Novated Lease Vs Buying Outright

Hi all
There seem to be little talk about how does compare a novated lease against buying outright.
The scenario is as follows.
Car value: 43K DA
Salary: 87K
Have more than enough funds in the offset account to pay outright.
Drive distance: 12,000 km/yr

Lease company has quoted me:
GST savings on vehicle: ~3600
Tax savings: ~7000
GST savings on running costs ~1500
Length of the lease: 1 yr
Residual Value of vehicle: ~26,650

Is it worth it for me to go for the lease instead of using my offset money? (IR in HL 3.9% pa)

Thanks

Comments

  • How much are the lease payments? You can't just look at the GST/Tax "savings". They may be savings but you need to subtract the additional expenses of leasing. The lease company is effectively collecting interest on a loan plus their own commission.

    I think you should also investigate if a local dealer will do it for less than $43k drive away. A lot of dealers do deals under the retail price.

    • Hi
      Yes indeed, the interest rate they charge is about 9%pa.
      The lease repayments are 785 per fortnight (ex GST) which I don't know what means for m, nor If I have to pay GST at any point in time. they quote the value of 863 as GST inclusive.
      this is about the best price I can get shopping around.

  • +4

    $43k for a depreciating asset when on an $87k income seems high!

    Is this vehicle needed for work, or just for you? Is a $20k car not sufficient for your 12,000km p.a.?

    I realise you didn't come here for financial advice, and i don't plan on giving it… just interested to see your rationale :)

    • +14

      Nonsense you should be buying an $80k car to impress your boss.

      I hear bikies can sort you a deal on a Camry, just make sure you look under the bonut.

    • +6

      I have a financial adviser at Westpac that informs me that new cars are an excellent investment.

    • +1

      I am exploring opportunities.
      87K is my salary, my wife has also a salary. We are looking to replace our old car (4WD) that we bought used and have for more than 5 years, and I am analyzing what my options are. Used low km 4WDs are all bloody expensive, this one is just a couple of grands more than a 4 year old 70000 km car, so I thought on why not…
      The lease would be one year, and then I would pay the balloon and keep the car, like forever!
      My rationale may be flawed and that is what I came after…

      • People have different priorities mate, cars, sending children to private schools etc, go get the car that you want.

        I did a novated lease on my first car, mainly because I didn't have enough cash.
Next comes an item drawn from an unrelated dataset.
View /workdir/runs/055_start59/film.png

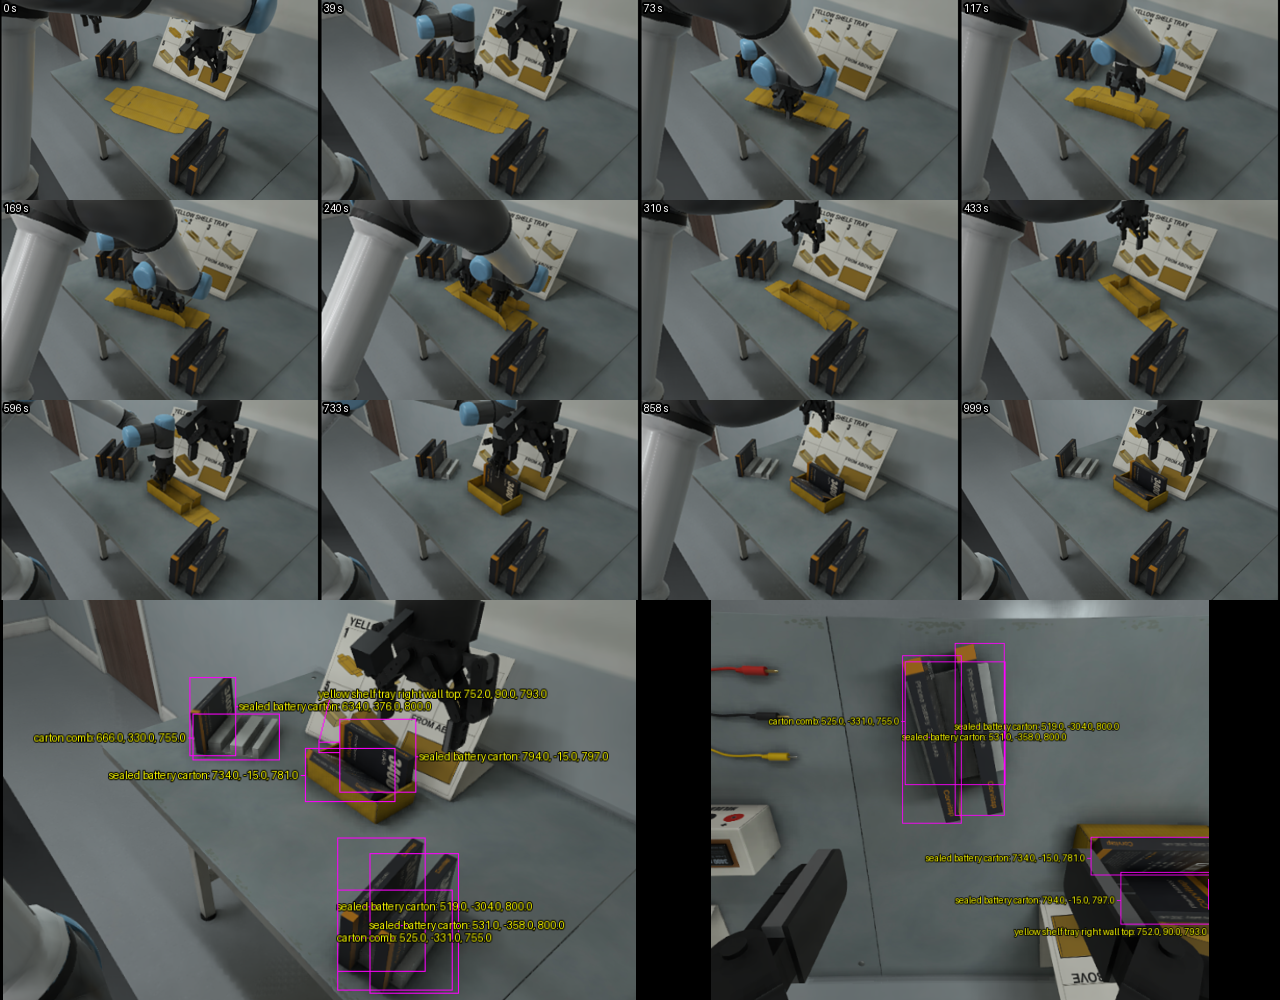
Second car, I bought outright. I would say most of the time because of the high interest rate on a novated lease, you would be better off outright.

        In your case the math is simple, total payments + baloon = 863x26 + 26k = 49k.

        You are better off with the 43k outright.

        Congratulations on your soon to be new car.

        • That is inaccurate. You are ignoring the savings from pretax deduction of the lease amount (yes I know the ECM amount is post tax). At 87k income, you are looking at ~33-37c per dollar pre-tax of the lease amount. This will be enough to push him down the lower tax bracket. He may well come out on top even with the lease fee and higher interest rate. There's also opportunity cost of the offset cash, what if the 43k is literally his only financial fallback?

  • From your calculations, looks like the savings will be greater than the interest, especially since you're only going for 12 months.

    Don't forget to factor in the FBT you will be liable for (assuming it will be primarily private use) - or is that factored into your 'tax savings' calc?

    • That is the tricky part…
      I cannot follow their calculations.
      I have a Post tax deduction, which seem to take care of the FBT.
      The difference between what I get in cash now and with the lease would be ~350 / week

      • How much is the pre-tax and pos-tax deduction? That's the critical piece in working out whether it's worthwhile.

        • Thanks
          I don't have the exact numbers here with me now, but is something like 650 pre and 300 post.
          Do you mind explaining why is this critical in your view?

        • +1

          @dschmeda:

          See reply below

  • +1

    Question to ask the leasing company - what's the cut for the running cost and what's the lease payment to the financier - that is going to be key. If you are able to heavily discount the price on the car - you may have built equity into the purchase and are able to recover it.

    Having done leasing for new vs. old car - I'd probably say novated leasing is best for a used car where you think there will be challenges to service/maintain it.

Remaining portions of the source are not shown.